L’IDA, pourquoi ?

La Banque internationale pour la reconstruction et le développement, plus connue sous le nom de Banque mondiale, a été fondée en 1944 pour aider l’Europe à se relever de la dévastation de la Seconde Guerre mondiale.

Le succès de l’entreprise a conduit la Banque quelques années plus tard à tourner son attention vers les pays en développement. Durant les années 50, il est devenu clair que les pays en développement les plus pauvres devaient bénéficier de conditions plus souples que celles que pouvait alors offrir la Banque pour pouvoir emprunter les capitaux dont ils avaient besoin pour se développer. Ce constat a conduit à la création de l’IDA en 1960.

Aujourd’hui, l’IDA est reconnue comme une institution mondiale capable d’entraîner des transformations comme aucun pays donateur ne pourrait à lui seul le faire.

  • L’IDA est chef de file dans la lutte contre les grands problèmes planétaires. De l’appui à l’adaptation au changement climatique à la création d’emplois pour réinsérer des excombattants dans la société, l’IDA rassemble les énergies de tous pour gérer des problèmes difficiles dans l’intérêt général et contribuer à rendre le monde plus sûr.
  • L’IDA exerce un rôle transformationnel. L’IDA aide les pays à développer des solutions qui ont littéralement redessiné le paysage du développement — depuis l’introduction historique de solutions agricoles dans les années 70 en Asie du Sud pour des millions d’habitants menacés de famine, à son action de pionnier dans les domaines de l’allégement de dette et de l’élimination des additifs au plomb dans l’essence.
  • L’IDA s’engage sur le long terme. L’IDA reste dans le pays après le départ des caméras, en privilégiant la croissance à long terme et la capacité à pérenniser les résultats.
  • Lorsque les plus pauvres sont ignorés parce que les servir n’est pas rentable, l’IDA peut faire la différence. L’IDA offre dignité et qualité de vie, en apportant eau potable, électricité et toilettes à des centaines de millions de pauvres.
  • L’IDA rend le monde plus accueillant pour les jeunes filles et les femmes. L’IDA œuvre à inverser des millénaires de discrimination sexuelle en scolarisant les filles, en aidant les femmes à accéder au crédit pour créer de petites entreprises et en contribuant ce faisant à améliorer les perspectives économiques de familles et de communautés entières.
  • En coopération avec le Groupe de la Banque mondiale, l’IDA met en œuvre une approche intégrée du développement.

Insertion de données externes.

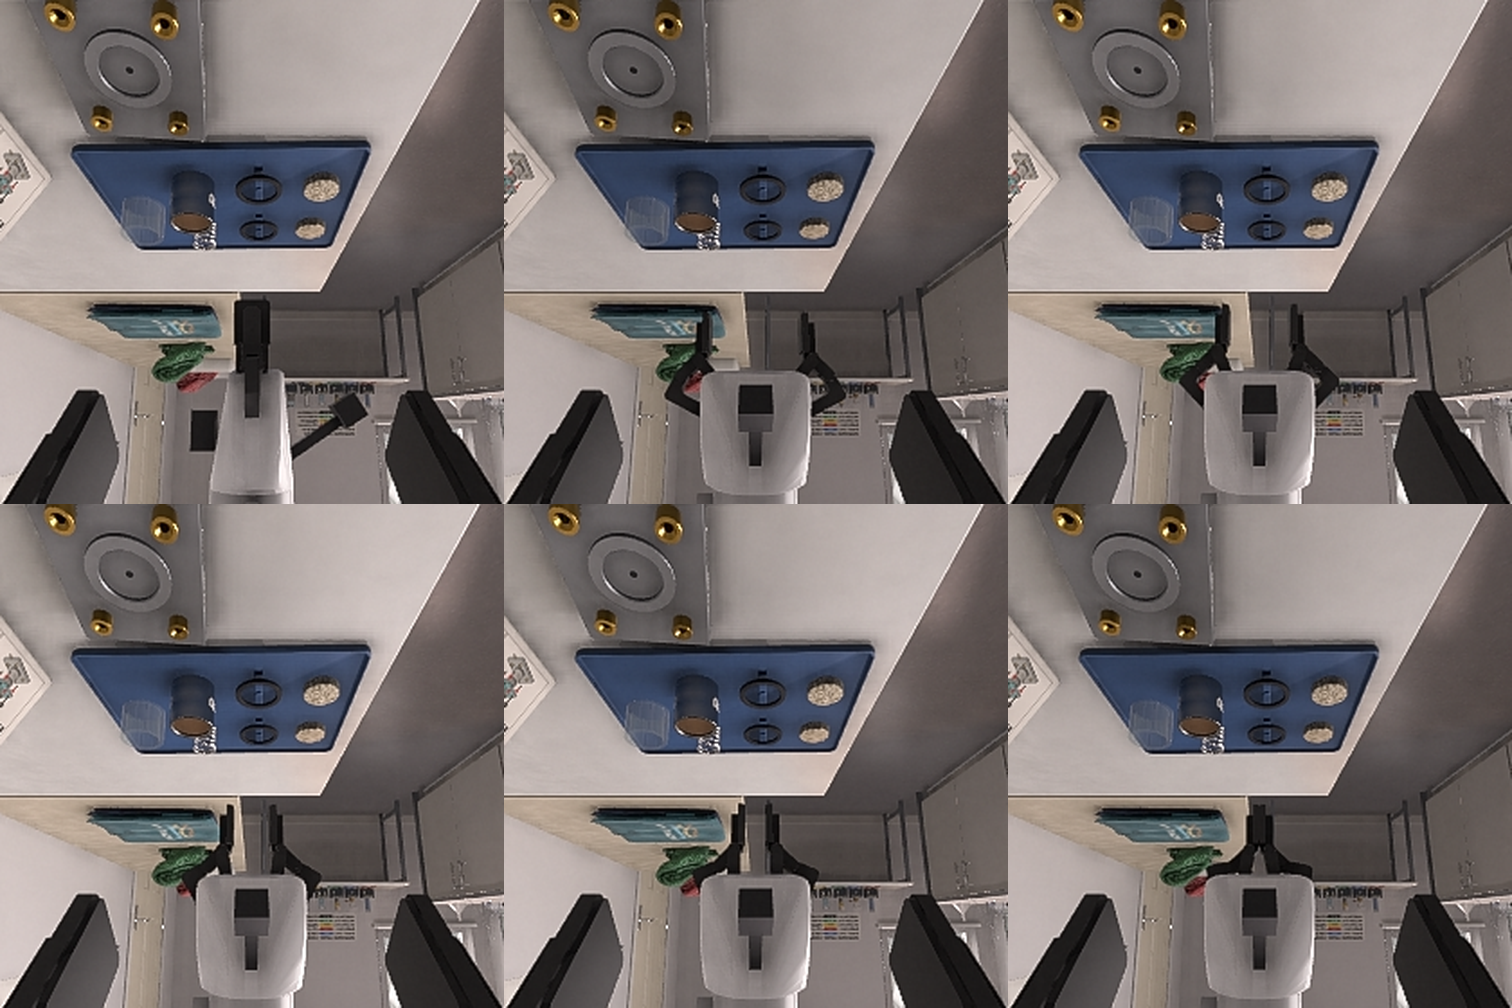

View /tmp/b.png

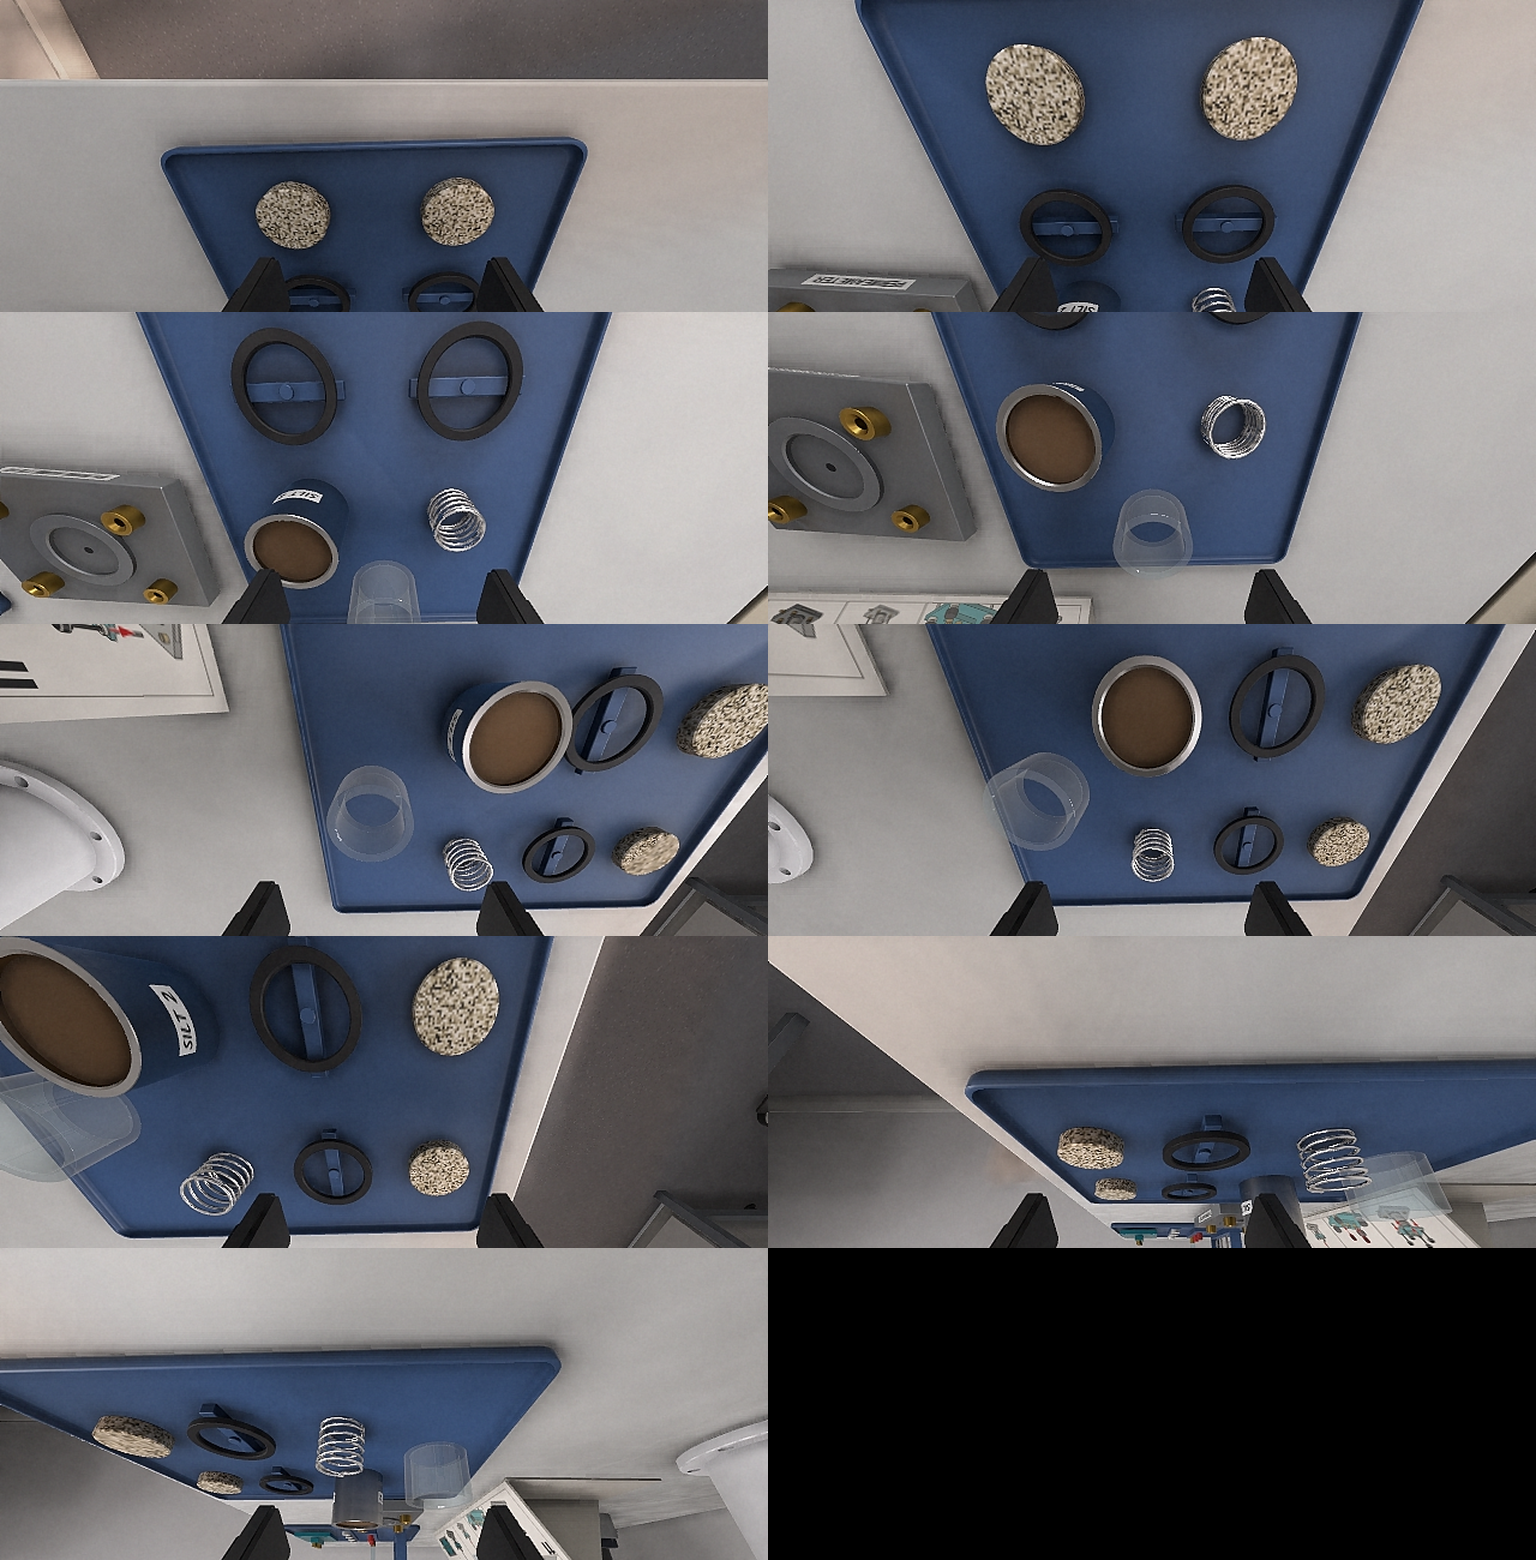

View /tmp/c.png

L’IDA aide à créer des environnements propices à faire naître le changement et où le secteur privé peut stimuler l’investissement.
  • En matière de transparence, l’IDA est par ailleurs un leader mondial et fait, plus que n’importe quelle autre organisation internationale, l’objet d’évaluations indépendantes particulièrement strictes. En 2014, l’IDA s’est hissée pour la première fois dans la catégorie de performance la plus élevée de l’Indice de transparence de l’aide, où elle se situe au 4e rang sur 17 organisations multilatérales ; elle figure parmi les six organisations qui ont obtenu un score de plus de 80 % pour le niveau des informations fournies à l’échelon des projets.
  • Une autre évaluation conduite en 2014 par Center for Global Development et Brookings Institution désigne l’IDA comme l’un des bailleurs d’aide au développement les plus performants de la communauté internationale, citant les faibles coûts administratifs de l’IDA, le caractère plus prévisible de ses apports d’aide et la taille relativement plus importante des projets qu’elle finance comparé aux projets d’autres donateurs.
  • Enfin, une enquête réalisée en 2015 par AidData auprès des décideurs de 126 pays à faible revenu et à revenu intermédiaire classe la Banque mondiale au 1er rang de 56 donateurs bilatéraux et institutions multilatérales compte tenu de son influence dans l’orientation de l’action publique des pays en développement. Selon ce rapport, l’efficacité de l’action de la Banque mondiale est sans commune mesure avec son coût.

Dans un environnement qui contraint sévèrement les finances des bailleurs de fonds, ceux-ci doivent intensifier et améliorer encore leur utilisation des mécanismes multilatéraux et, parmi ceux-ci, l’IDA fait figure de leader.